Contemporary Classical

Reich @ 90 (Steve Reich’s ‘Music for 18 Musicians’ at Kölner Philharmonie, 6 January 2026 (Ensemble Modern & Synergy Vocals)

Ensemble Modern (photo credit: Chris Christodoulou)
‘Take a bow’: members of Ensemble Modern & Synergy Vocals at the end of Reich’s Music for 18 Musicians at Cologne Philharmonic Hall

To mark the enduring impact and legacy of Steve Reich’s music on the music of our time in this his ninetieth anniversary year, my plan is to attend and review one concert every month featuring one or more of the great American’s compositions. And what better place to start this celebratory journey of discovery than a performance of Reich’s landmark Music for 18 Musicians at Kölner Philharmonie featuring the brilliant Ensemble Modern & Synergy Vocals.

There are probably only a handful of works I’d go to the end of the world to hear performed live, and Music for 18 Musicians is one of them. This year also marks half a century since the work’s premiere at New York’s Town Hall in April 1976, and almost three decades since Ensemble Modern’s first performance of the piece in 1997, made possible through composer Marc Mellits’ realisation of the full score from the performance parts used by Reich’s own ensemble. It was the first time that a recording of Music for 18 Musicians was released by a group other than Steve Reich and Musicians, with the sessions taking place in June 1997. Colourful, vibrant and dynamic, the album was released two years later on RCA’s Red Seal, opening the gates for further reinterpretations of this well-known work by groups such as Ensemble Signal and (more recently) the Colin Currie Group.
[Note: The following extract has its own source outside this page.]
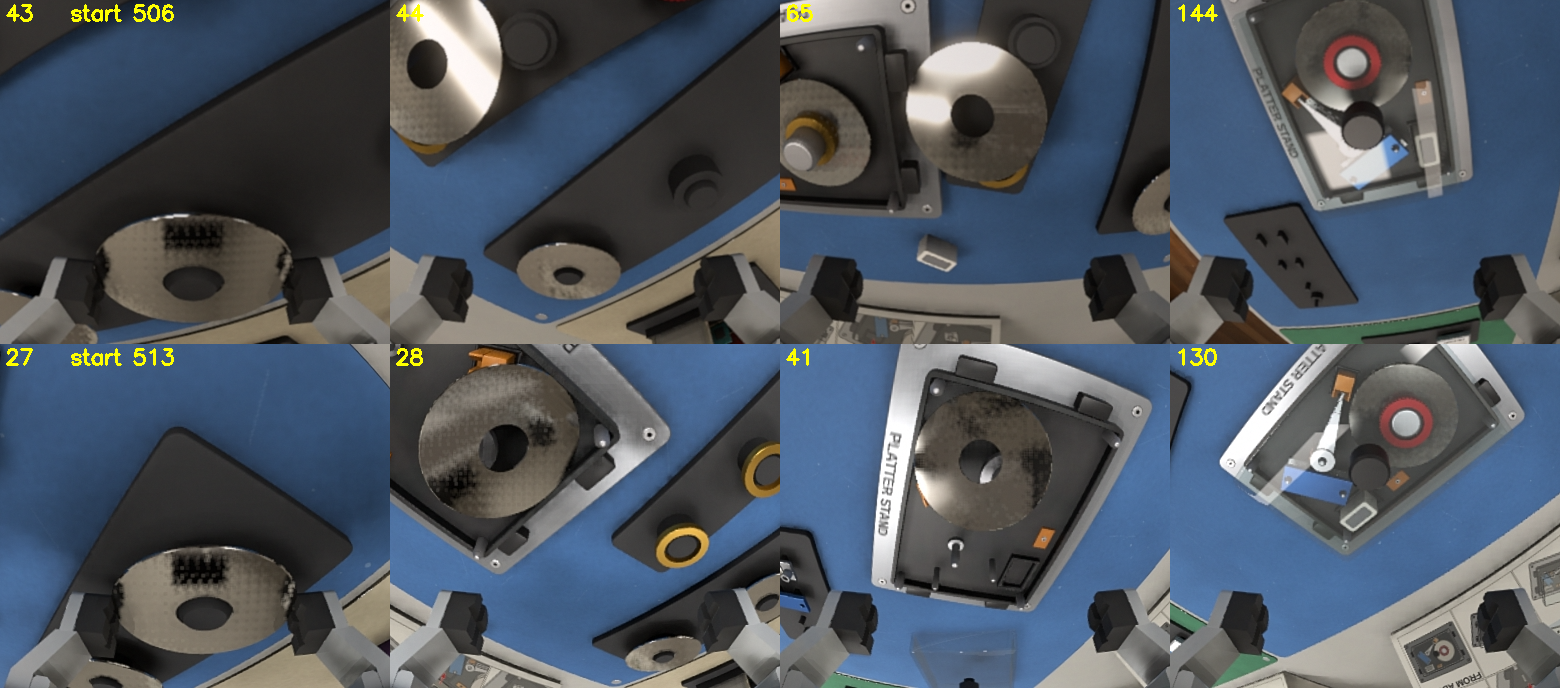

Unsurprisingly, of the twenty-one musicians credited on Ensemble Modern’s 1999 recording, only five were present for this evening’s performance—pianists Hermann Kretzschmar and Ueli Wiget, percussionist Rainer Römer, and string duo Jagdish Mistry (violin) and Eva Böcker (cello)—alongside the inimitable voice of Synergy Vocals’ founding member, soprano Micaela Haslam. Still, their presence formed a central spine to the ensemble, anchoring the performance with an assured sense of presence and continuity.

Listeners familiar with Music for 18 Musicians will know that the work is bookended by a series of eleven pulsing, interconnected chords, within which each of its distinctive eleven sections explore and develop the melodic, harmonic, rhythmic, coloristic, and even spatial potential of each successive chord. While most sections last around the same length, Section III is by far the longest (at around seven minutes long and divided in the score into two parts: IIIA and IIIB), while the short Section X functions as a kind of transition into Section XI, signalling a final return—full circle—to the opening Pulses section at the end of the work.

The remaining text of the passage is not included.